Felsefi düzeyde yani yüksek derecelerde çalışmak isteyen üstatlar, locaları ile olan ilişkileri düzgünse yüksek derecelerde çalışmaya başlayıp aynı yöntemle ilerleyebilirler.
Simgesel derecelerden yüksek derecelere geçiş nasıl oluyor?
Bu bakımdan önce örgütlenmenin tarzına bakmak gerekir.
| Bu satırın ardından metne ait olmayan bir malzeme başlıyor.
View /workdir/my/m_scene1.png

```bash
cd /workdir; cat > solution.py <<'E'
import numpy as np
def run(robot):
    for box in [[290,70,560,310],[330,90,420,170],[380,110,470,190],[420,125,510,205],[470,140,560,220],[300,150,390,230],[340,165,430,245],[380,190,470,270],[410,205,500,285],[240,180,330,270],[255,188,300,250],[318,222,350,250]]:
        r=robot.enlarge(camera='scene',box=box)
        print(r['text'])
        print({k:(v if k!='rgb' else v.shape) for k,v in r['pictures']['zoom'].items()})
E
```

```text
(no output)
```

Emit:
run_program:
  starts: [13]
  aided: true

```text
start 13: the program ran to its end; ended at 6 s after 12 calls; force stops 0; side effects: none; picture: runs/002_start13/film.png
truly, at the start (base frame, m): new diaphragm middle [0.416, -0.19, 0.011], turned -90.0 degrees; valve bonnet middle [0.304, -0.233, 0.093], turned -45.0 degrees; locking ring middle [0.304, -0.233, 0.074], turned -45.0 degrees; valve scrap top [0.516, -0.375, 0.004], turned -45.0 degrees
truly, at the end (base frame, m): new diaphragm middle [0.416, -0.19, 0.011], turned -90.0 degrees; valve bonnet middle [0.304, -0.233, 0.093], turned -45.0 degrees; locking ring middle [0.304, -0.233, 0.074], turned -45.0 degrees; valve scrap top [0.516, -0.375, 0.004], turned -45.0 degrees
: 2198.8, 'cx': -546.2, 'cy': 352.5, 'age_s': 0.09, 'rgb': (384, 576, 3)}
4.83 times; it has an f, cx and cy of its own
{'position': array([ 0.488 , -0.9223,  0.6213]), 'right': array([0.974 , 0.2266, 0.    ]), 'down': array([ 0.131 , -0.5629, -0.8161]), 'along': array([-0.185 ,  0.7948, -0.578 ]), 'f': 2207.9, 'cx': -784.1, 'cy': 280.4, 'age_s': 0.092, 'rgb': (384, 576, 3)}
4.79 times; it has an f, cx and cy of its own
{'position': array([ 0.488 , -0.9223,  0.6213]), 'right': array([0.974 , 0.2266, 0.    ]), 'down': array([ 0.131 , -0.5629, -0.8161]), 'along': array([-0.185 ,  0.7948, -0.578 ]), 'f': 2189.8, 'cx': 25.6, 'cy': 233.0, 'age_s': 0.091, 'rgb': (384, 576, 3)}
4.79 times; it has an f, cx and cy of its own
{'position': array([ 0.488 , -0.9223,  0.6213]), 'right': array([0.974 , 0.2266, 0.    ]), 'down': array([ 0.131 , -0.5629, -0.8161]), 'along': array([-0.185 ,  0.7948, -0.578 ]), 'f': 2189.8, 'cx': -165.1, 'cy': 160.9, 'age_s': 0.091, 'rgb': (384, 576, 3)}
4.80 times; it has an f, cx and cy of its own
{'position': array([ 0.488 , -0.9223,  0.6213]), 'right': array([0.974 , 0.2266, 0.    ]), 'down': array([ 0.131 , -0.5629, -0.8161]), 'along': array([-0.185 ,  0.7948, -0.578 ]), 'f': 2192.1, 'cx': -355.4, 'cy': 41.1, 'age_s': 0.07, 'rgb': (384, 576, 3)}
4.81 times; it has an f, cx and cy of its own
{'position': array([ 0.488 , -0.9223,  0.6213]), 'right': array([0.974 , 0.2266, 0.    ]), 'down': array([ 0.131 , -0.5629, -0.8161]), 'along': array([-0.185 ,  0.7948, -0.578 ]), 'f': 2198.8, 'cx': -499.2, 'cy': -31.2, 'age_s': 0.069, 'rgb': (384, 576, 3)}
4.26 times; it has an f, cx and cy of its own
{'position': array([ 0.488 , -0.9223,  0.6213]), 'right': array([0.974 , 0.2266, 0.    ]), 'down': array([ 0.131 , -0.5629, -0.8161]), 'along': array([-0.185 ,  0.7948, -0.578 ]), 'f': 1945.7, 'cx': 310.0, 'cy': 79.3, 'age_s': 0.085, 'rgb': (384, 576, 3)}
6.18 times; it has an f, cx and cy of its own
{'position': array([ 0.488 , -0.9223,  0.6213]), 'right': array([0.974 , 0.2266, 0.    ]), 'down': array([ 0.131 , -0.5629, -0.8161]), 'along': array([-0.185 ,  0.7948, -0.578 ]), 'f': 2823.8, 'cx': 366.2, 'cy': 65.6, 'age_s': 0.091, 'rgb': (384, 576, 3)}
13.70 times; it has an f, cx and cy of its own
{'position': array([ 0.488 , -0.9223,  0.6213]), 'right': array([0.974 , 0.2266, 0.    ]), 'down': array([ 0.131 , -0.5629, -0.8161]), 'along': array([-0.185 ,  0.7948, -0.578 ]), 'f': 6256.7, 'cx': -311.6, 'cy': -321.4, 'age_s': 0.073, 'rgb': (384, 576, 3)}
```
Yüksek derecelerden söz edince, elbette ortada bir rit var… Bazı ritlerde tüm dereceler bir bütün halindedir. Dolayısıyla o uygulamalarda yüksek dereceler simgesel derecelerin devamı gibidir. Çoğunda ise simgesel dereceler ve yüksek dereceler ayrı örgütlenmelerdir. Bazı yüksek derece örgütlerinin belli simgesel derece örgütleriyle ilişkisi ya da bağlantısı vardır; bazılarının yoktur. Böyle bir bağlantı yoksa, üstat derecesindeki bir mason yüksek derecelerde çalışmak istediğinden gider, oraya başvuruda bulunur. Bağlantı varsa bile bunun uygulandığı örnekler vardır ama kiminde de tersine yani ilgili masonun başvurusunu büyük locaya iletmesi, büyük locanın da bunu yüksek derece örgütüne aktarması gerekir.
Ancak her durumda, yüksek dereceleri yöneten örgüt, her üstat dereceli masonu kendi bünyesine almak zorunda değildir. Bu bakımdan bağımsızdır.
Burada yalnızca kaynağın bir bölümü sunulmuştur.